Was ist ein guter Vorsatz?

Ein Vorsatz ist eine Absicht (*). Das hört sich gut an.Also nach vorne schauen und etwas unternehmen. Was will man unternehmen? Formulierungen wie "Irgendwie muss ich da etwas ändern" helfen nichts, das weiß man selbst.

Zu einem Vorsatz gehören zwei Dinge (*):

1. eine Zielabsicht (Im nächsten Jahr will ich am städtischen Marthonlauf teilnehmen).
2. Eine ausformulierte Umsetzung. Diese beinhaltet:

  • Ort
  • Zeit
  • Art und Weise der Handlung.

Vor den Erfolg haben die Götter ...

Das hört sich anfangs etwas kompliziert an. Der gute Vorsatz allein reicht also nicht aus, so sagen die Fachleute.
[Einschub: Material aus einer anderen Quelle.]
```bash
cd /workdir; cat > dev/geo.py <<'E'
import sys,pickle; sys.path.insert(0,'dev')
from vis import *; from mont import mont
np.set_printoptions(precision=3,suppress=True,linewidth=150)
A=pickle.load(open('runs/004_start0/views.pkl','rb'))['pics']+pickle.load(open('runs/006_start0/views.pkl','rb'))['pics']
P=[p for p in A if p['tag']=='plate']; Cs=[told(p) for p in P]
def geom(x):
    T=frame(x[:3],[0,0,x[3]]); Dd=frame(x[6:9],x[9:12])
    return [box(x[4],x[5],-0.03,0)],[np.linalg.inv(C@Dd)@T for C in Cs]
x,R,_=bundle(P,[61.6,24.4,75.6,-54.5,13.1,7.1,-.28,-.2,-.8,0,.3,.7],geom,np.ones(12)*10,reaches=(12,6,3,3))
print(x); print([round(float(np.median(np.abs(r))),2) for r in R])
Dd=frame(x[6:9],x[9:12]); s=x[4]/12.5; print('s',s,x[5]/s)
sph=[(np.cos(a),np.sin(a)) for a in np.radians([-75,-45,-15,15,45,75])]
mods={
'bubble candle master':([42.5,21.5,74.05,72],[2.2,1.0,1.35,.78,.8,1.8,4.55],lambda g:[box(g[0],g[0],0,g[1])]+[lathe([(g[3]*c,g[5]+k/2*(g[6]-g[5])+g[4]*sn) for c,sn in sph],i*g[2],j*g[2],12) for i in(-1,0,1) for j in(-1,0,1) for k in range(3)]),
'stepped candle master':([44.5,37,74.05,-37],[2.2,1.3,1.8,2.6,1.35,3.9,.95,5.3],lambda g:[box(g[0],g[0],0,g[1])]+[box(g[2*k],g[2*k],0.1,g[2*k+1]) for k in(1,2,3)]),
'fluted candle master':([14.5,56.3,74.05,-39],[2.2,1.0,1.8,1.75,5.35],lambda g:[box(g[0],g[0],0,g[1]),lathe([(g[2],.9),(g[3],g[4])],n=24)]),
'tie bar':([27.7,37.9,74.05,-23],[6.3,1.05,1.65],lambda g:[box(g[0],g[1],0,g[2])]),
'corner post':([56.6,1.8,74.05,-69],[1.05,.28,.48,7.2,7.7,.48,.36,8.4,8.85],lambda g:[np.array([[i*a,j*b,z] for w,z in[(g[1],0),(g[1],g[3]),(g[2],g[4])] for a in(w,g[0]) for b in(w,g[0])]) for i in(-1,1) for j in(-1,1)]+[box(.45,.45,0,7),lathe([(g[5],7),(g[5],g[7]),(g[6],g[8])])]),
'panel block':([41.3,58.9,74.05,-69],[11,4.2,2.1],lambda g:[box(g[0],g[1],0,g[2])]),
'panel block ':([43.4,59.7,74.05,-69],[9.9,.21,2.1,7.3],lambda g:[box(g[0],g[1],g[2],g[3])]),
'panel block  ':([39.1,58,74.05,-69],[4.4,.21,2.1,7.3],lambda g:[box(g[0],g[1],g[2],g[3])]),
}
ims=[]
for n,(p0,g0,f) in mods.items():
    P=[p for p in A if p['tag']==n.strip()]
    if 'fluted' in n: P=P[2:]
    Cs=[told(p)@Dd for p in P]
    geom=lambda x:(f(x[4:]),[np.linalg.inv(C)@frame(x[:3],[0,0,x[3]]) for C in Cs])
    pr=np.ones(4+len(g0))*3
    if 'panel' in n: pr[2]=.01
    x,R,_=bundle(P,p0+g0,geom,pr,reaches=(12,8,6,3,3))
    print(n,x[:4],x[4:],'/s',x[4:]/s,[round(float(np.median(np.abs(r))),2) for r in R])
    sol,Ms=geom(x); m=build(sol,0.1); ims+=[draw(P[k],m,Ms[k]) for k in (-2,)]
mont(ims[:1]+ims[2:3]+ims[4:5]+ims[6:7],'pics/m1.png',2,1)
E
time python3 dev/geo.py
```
Zu einer erfolgreichen Strategie gehört noch eine beabsichtigte Zielerreichung mit action points. Sonst wird das schon im Ansatz nichts mit den guten Vorsätzen.

Im Prinzip und im Detail muss der Mensch sich also Zeit nehmen, sich in eine stille Ecke setzen und sagen "Im nächsten Jahr will ich <das und das> erreichen. Aufschreiben ist noch besser.
Stimmt das auch? Die Experten sagen Ja. Forscher haben Experimente zum Thema Gesundheitsverhalten unternommen und diese Aussagen wurden bestätigt (*).

Also: einen Vorsatz für das neue Jahr mit einem konkreten Ziel und Durchführungsplan zu versehen verspricht gute Chancen, dass der Vorsatz in der Durchführung erfolgreich wird.

Jubel (Bild: geralt)

Motivation bewegt

In der ersten Folge der Fernsehserie "Shogun" fragt der Kardinal den Missionar: "Wofür brennst Du?". Das ist eine gute Frage. Sie führt uns zum Thema der Motivation.

Was treibt dich an? (Bild: Skeeze)

Warum macht der Mensch so etwas - sich Vorsätze für das neue Jahr vorzunehmen?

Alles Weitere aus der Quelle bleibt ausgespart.